- Born: 20 January 1981 Mexico
- Died: 5 February 2019 (aged 38) Hermosillo, Sonora, Mexico
- Other names: Miriam; Miriam Xtravaganza;
- Occupations: Model; actress; reality television personality;
- Height: 5 ft 7 in (1.70 m)
- Spouse: Daniel Cuervo

= Miriam Rivera =

Mexican actress (1981–2019)

Miriam Rivera (20 January 1981 – 5 February 2019), known by the mononym Miriam, was a Mexican model and television personality, who became known for starring on the British reality television show There's Something About Miriam and guesting on Big Brother Australia 2004. She became recognized as the first openly transgender reality television star.

Rivera was found dead in February 2019 at her apartment in Sonora, Mexico. She was deemed to have died by suicide, but her husband believed she had been murdered.

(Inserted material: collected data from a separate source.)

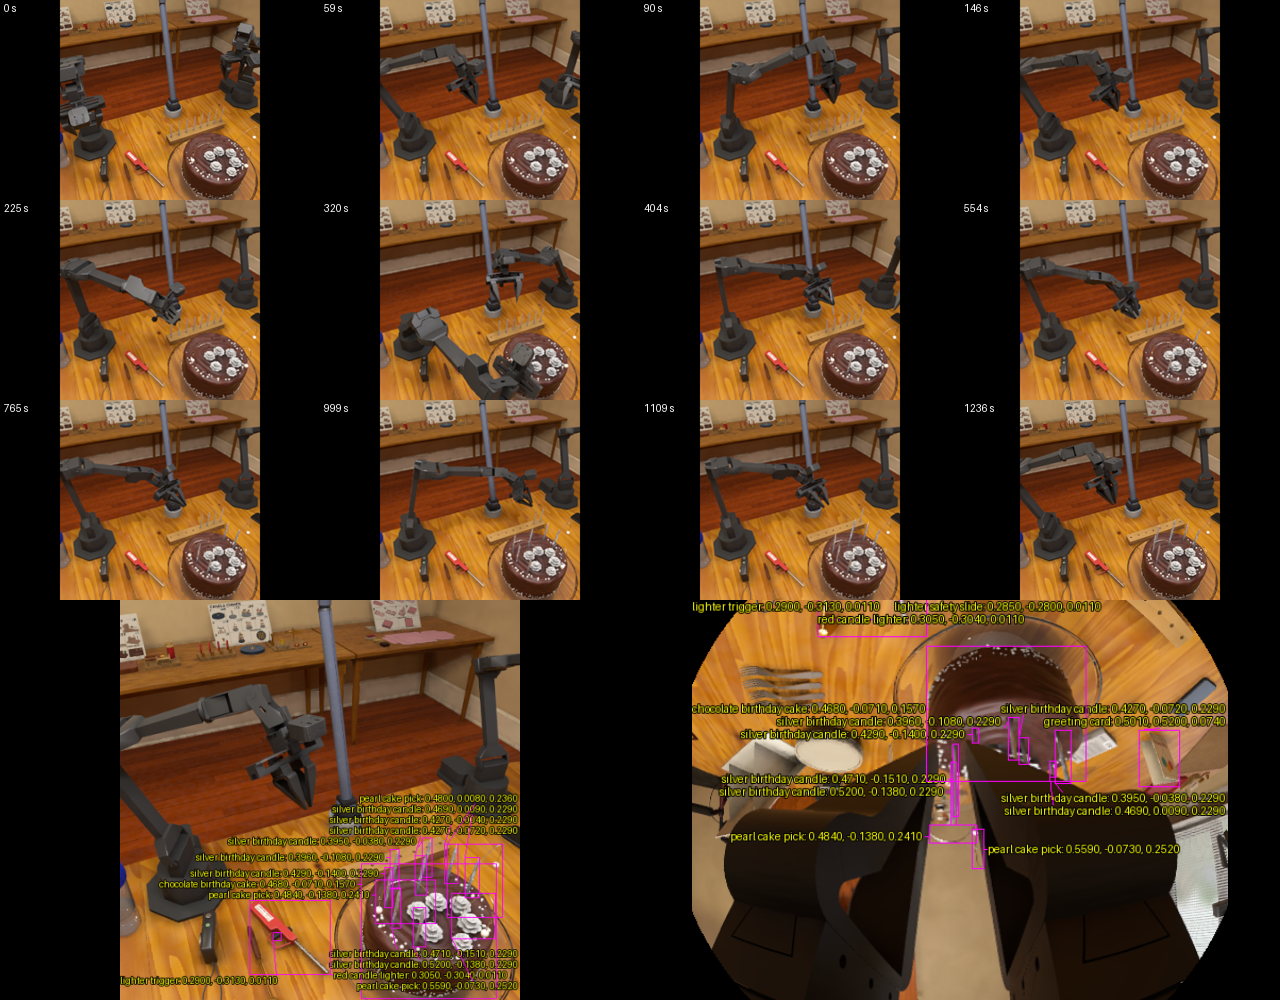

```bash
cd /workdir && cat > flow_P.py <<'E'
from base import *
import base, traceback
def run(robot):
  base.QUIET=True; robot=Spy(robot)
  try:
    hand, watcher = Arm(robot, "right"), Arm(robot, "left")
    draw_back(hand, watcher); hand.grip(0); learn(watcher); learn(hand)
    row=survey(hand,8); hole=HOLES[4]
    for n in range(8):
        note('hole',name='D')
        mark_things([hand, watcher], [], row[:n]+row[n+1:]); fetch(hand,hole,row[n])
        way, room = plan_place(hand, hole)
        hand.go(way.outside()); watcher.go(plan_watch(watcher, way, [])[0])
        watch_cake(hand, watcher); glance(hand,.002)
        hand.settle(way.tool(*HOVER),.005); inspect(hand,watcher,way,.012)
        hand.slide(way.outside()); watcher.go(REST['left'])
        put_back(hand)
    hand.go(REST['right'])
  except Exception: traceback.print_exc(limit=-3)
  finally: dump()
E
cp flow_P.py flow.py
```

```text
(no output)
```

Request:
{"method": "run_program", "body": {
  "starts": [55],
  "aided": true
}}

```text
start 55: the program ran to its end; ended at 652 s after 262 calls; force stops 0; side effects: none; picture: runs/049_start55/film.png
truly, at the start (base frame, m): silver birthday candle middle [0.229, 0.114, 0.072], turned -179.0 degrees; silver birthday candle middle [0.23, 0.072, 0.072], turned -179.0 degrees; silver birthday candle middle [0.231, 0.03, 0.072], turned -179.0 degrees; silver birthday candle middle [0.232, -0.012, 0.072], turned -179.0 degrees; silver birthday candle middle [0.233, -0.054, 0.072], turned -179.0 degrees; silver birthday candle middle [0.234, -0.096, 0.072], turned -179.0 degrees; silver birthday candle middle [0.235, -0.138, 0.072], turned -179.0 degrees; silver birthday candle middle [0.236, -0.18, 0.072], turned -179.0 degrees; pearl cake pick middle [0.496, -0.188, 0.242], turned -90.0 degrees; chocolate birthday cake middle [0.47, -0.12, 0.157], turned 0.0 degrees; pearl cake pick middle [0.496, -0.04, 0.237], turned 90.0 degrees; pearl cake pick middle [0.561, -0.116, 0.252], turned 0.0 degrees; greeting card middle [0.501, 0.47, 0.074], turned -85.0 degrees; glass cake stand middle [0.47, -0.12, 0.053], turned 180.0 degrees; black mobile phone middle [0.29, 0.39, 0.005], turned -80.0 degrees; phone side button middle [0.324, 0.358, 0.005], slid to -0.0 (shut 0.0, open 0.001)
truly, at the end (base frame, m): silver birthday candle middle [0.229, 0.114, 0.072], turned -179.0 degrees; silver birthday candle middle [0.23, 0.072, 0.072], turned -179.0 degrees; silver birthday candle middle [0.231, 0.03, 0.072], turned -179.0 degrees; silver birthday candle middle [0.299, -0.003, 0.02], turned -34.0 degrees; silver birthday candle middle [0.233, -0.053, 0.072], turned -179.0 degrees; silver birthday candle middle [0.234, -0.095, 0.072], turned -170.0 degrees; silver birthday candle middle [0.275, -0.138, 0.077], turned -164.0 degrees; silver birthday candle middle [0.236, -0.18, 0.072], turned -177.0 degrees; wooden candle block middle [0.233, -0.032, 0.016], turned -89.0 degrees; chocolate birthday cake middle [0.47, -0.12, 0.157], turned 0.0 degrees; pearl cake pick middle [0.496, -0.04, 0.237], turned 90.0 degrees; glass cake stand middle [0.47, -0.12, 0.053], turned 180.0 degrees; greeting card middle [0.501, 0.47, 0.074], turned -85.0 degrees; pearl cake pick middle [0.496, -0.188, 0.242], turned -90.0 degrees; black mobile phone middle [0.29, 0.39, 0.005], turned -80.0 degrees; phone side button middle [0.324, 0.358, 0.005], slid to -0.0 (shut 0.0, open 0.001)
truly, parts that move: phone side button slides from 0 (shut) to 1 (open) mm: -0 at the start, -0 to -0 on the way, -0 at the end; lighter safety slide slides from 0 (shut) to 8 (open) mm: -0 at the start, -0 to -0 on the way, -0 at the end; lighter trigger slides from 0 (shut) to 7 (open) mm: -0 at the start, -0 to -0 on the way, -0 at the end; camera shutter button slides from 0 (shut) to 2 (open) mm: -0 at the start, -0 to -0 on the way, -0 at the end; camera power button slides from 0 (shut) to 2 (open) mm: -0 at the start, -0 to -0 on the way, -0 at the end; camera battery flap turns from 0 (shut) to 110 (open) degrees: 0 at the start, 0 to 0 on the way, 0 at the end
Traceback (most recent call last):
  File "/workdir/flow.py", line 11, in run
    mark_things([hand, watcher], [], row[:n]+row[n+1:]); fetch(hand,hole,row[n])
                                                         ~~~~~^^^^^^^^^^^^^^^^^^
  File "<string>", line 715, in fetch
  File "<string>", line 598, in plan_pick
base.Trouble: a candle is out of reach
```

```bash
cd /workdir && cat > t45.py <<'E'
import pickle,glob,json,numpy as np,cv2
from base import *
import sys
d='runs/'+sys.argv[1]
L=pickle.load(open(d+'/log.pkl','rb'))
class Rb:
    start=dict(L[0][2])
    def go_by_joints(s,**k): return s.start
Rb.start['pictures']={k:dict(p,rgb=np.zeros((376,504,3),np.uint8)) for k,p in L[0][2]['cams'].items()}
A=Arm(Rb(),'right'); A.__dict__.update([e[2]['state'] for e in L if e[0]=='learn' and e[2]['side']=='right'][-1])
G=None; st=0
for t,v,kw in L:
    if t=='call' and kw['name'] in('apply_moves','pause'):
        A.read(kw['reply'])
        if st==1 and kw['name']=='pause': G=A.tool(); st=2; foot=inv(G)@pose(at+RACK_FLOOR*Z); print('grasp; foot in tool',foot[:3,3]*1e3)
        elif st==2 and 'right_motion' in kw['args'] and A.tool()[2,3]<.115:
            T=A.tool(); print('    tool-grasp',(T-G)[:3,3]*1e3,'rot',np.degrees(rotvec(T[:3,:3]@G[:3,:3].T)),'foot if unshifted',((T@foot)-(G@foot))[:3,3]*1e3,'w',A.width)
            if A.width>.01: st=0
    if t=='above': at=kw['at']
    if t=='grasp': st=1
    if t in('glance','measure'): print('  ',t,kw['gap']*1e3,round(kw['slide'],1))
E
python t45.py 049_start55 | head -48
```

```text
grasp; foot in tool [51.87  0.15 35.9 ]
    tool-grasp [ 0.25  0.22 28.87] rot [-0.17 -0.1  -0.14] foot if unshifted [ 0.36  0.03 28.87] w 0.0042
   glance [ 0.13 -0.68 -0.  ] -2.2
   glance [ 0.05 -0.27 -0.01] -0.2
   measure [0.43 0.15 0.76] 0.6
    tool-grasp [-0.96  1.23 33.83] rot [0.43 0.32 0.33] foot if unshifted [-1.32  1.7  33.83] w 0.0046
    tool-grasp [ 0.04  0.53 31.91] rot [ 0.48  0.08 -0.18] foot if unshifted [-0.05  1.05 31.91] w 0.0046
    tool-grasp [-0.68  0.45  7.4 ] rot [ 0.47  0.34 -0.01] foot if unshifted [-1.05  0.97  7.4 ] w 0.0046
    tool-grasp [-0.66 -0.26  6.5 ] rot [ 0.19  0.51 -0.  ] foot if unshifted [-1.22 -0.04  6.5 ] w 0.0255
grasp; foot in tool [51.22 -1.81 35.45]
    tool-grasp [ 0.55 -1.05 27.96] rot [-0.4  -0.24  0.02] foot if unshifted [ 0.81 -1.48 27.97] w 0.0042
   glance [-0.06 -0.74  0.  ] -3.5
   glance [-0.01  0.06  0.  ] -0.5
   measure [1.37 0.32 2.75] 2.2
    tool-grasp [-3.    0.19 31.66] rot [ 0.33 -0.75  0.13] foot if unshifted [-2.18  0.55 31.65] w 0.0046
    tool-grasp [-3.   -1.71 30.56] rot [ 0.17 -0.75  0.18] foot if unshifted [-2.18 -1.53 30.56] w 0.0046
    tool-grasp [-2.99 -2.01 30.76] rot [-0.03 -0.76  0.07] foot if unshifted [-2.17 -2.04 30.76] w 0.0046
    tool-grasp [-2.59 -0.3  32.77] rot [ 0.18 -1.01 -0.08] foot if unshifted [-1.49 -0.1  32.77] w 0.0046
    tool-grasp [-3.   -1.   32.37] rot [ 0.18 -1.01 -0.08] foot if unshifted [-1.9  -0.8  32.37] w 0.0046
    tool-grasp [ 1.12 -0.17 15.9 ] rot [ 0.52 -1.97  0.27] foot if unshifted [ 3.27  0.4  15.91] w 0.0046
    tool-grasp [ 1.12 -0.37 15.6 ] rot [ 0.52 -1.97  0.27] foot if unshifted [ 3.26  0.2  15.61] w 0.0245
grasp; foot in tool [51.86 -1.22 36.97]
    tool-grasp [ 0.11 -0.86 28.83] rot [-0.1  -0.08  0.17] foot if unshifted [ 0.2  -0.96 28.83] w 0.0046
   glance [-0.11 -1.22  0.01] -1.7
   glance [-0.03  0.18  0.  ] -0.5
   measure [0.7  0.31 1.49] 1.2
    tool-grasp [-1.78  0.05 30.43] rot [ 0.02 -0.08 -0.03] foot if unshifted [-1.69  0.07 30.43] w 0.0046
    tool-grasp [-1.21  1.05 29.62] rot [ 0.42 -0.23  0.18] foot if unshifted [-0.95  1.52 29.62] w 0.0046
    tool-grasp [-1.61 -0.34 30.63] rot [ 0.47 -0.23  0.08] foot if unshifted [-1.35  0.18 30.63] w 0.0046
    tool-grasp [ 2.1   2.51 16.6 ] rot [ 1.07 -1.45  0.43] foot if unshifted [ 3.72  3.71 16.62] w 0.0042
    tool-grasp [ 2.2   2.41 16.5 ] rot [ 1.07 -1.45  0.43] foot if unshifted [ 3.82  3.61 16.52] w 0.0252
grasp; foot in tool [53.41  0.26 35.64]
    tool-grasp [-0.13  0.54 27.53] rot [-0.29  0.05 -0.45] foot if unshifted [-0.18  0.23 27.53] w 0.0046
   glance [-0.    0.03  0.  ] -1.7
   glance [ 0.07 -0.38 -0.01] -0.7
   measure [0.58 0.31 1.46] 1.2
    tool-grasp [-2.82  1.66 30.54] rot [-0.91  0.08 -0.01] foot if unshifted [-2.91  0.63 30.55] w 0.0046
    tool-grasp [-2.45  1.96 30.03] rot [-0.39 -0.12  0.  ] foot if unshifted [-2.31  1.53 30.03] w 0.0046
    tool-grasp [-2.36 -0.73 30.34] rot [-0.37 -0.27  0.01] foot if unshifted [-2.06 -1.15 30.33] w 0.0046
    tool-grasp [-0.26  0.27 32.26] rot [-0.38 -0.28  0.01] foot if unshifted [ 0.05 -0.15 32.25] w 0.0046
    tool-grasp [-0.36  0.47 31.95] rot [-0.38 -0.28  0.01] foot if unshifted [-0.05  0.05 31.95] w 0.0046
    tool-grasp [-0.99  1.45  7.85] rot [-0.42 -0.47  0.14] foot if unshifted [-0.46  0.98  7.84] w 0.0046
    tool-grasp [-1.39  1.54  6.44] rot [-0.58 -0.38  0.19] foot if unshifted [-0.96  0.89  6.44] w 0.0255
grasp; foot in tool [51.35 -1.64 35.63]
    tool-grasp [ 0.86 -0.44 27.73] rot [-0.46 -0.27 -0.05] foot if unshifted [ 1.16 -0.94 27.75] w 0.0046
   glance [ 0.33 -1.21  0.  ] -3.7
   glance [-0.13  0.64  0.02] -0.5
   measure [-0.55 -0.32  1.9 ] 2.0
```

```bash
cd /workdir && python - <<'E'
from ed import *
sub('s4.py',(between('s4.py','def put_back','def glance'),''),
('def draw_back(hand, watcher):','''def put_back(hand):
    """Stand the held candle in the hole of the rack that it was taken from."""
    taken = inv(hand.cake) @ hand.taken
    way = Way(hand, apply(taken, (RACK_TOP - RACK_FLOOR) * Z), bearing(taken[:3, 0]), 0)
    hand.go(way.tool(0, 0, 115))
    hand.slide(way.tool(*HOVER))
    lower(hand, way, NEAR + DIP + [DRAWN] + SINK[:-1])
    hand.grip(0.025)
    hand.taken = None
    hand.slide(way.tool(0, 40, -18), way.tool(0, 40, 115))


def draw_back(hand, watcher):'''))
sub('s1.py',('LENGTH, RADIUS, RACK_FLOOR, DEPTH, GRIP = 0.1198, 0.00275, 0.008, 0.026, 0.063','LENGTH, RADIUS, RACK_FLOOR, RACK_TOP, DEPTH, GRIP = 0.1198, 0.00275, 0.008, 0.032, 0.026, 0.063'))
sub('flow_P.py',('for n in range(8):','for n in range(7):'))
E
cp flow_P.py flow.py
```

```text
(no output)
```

In 2021, Novel and Wondery published an investigative podcast series into Rivera's life and her appearance on the show There's Something About Miriam titled Harsh Reality. It was number one in the Podcast in the USA and Canada in December 2021, won the APA Gold award and the British Podcast awards in 2022.

In June 2022, a similar three-part documentary series, called Miriam: Death of a Reality Star, was commissioned by Channel 4 from Expectation Entertainment.

== Life and career ==
Rivera was born in 1981 in Mexico. She displayed signs of gender dysphoria since the age of four. She said that while her three brothers liked baseball, she preferred Barbie dolls. Rivera said strangers assumed she was a girl:
They used to come to my mother and say, "Oh you have a beautiful daughter", and my mother used to say "That's my son", and I used to get angry.

Rivera said she soon started taking hormones. She told reporters she came out after being suspended from school at age 12.

Remy Blumenfeld first saw Rivera performing in Speed Angels - a transgender girl band- after which he planned to cast her in a TV show that was later released as There's Something About Miriam. She was filmed in Ibiza for There's Something About Miriam in 2003, but the show's airdate was delayed until out-of-court settlement of litigation by contestants in 2004. It originally aired in the United Kingdom on Sky1 in February 2004. Hosted by Tim Vincent, it featured six men wooing Rivera without revealing that she was transgender until the final episode. Rivera enjoyed the attention she received following the show.

After the high ratings for the show, she was cast as a guest on Big Brother Australia 2004, also produced by Endemol. A documentary about her life was commissioned but not aired.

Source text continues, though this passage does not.